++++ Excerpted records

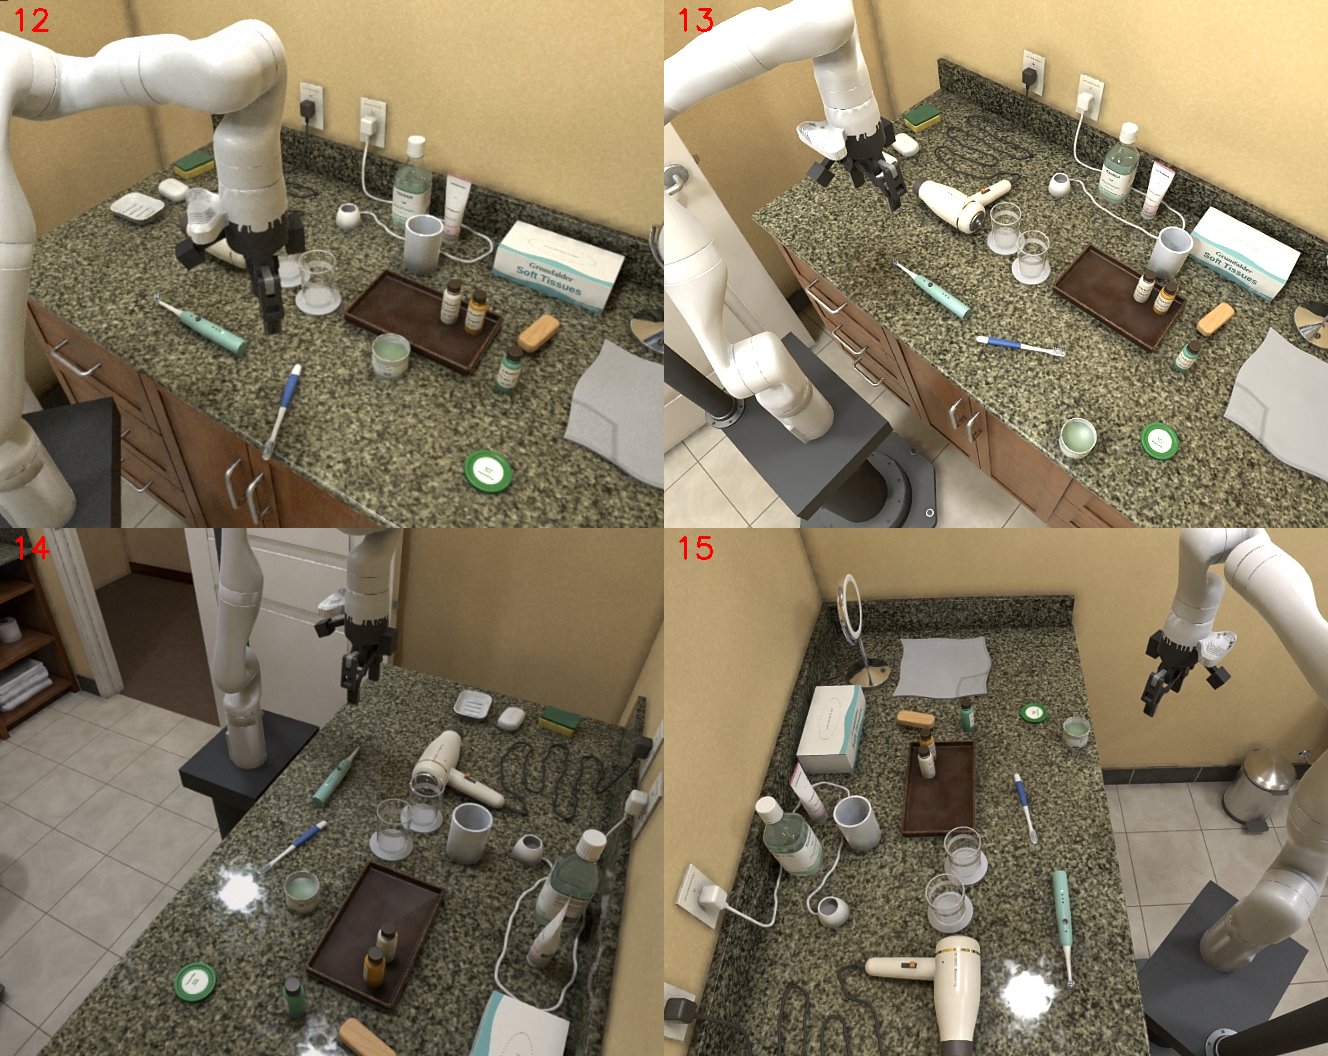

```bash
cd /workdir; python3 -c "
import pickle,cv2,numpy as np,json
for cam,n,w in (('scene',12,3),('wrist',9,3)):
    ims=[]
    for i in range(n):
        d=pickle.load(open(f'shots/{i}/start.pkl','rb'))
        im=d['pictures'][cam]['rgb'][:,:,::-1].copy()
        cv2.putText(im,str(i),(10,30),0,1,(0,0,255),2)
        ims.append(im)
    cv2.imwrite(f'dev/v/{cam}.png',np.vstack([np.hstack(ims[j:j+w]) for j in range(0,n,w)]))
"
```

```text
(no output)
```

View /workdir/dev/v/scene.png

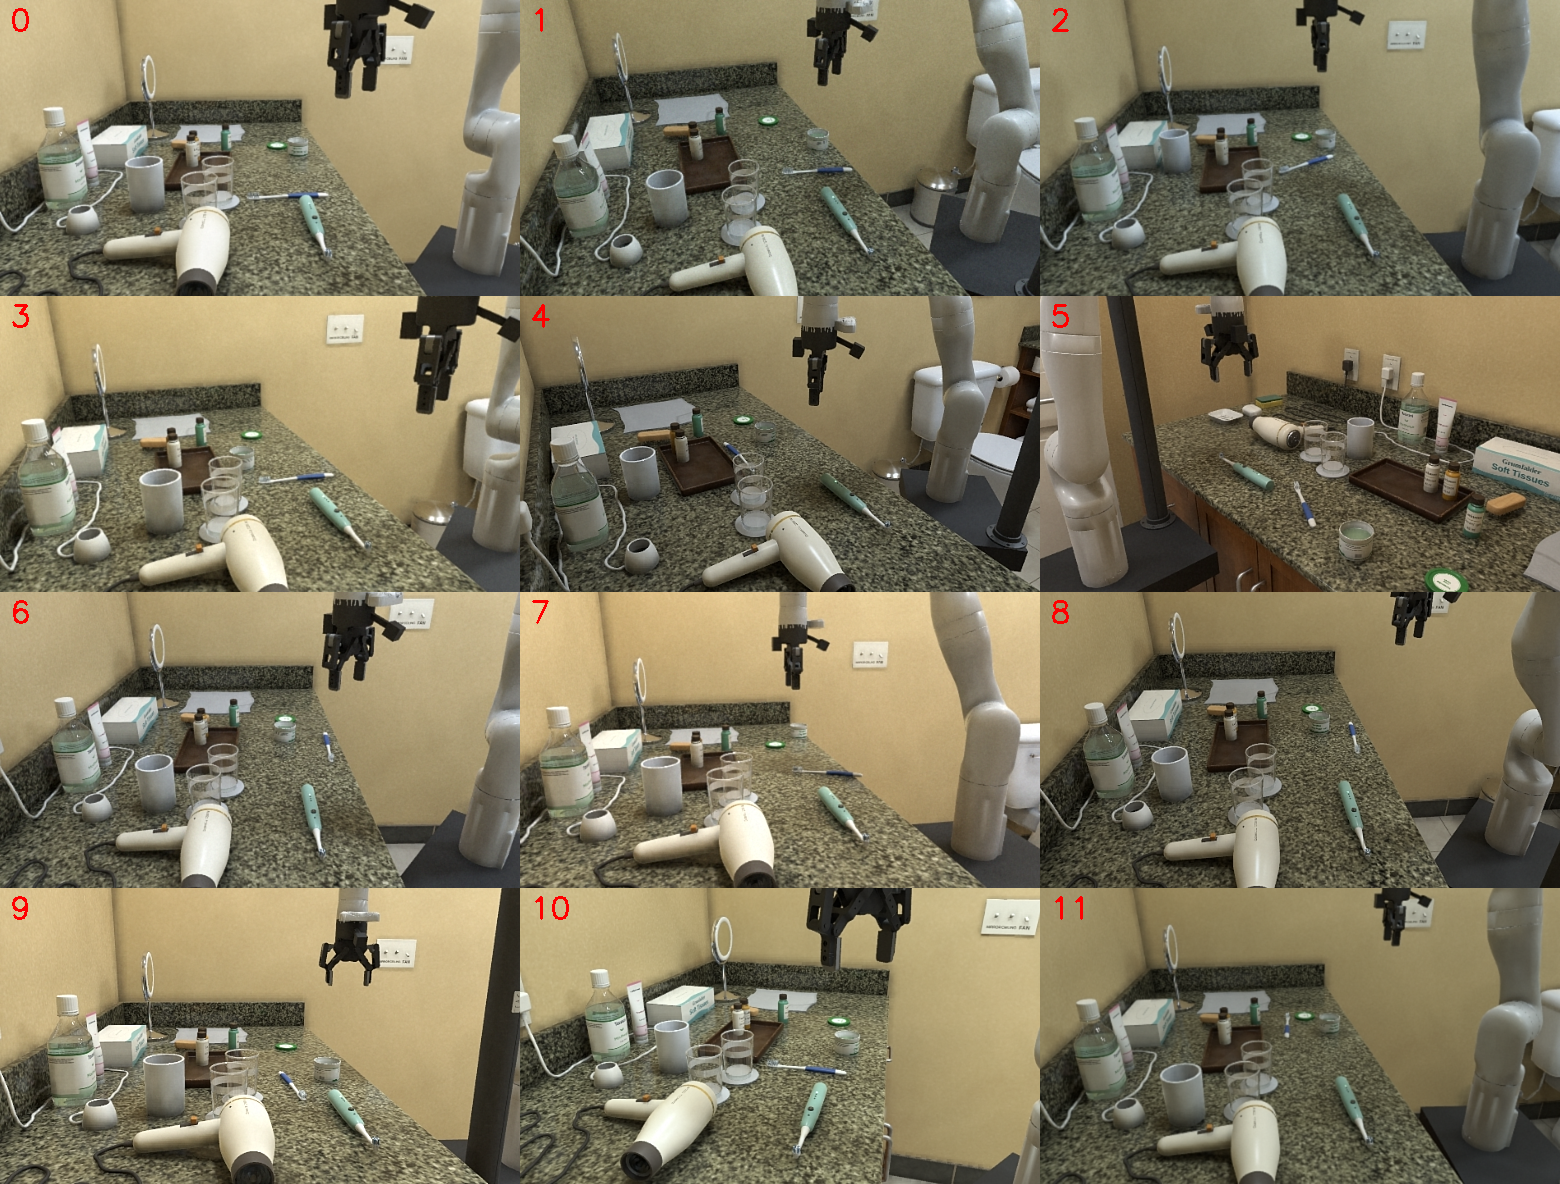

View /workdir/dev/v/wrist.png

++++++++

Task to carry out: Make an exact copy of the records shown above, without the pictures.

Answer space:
```bash
cd /workdir; python3 -c "
import pickle,cv2,numpy as np,json
for cam,n,w in (('scene',12,3),('wrist',9,3)):
    ims=[]
    for i in range(n):
        d=pickle.load(open(f'shots/{i}/start.pkl','rb'))
        im=d['pictures'][cam]['rgb'][:,:,::-1].copy()
        cv2.putText(im,str(i),(10,30),0,1,(0,0,255),2)
        ims.append(im)
    cv2.imwrite(f'dev/v/{cam}.png',np.vstack([np.hstack(ims[j:j+w]) for j in range(0,n,w)]))
"
```

```text
(no output)
```

View /workdir/dev/v/scene.png


View /workdir/dev/v/wrist.png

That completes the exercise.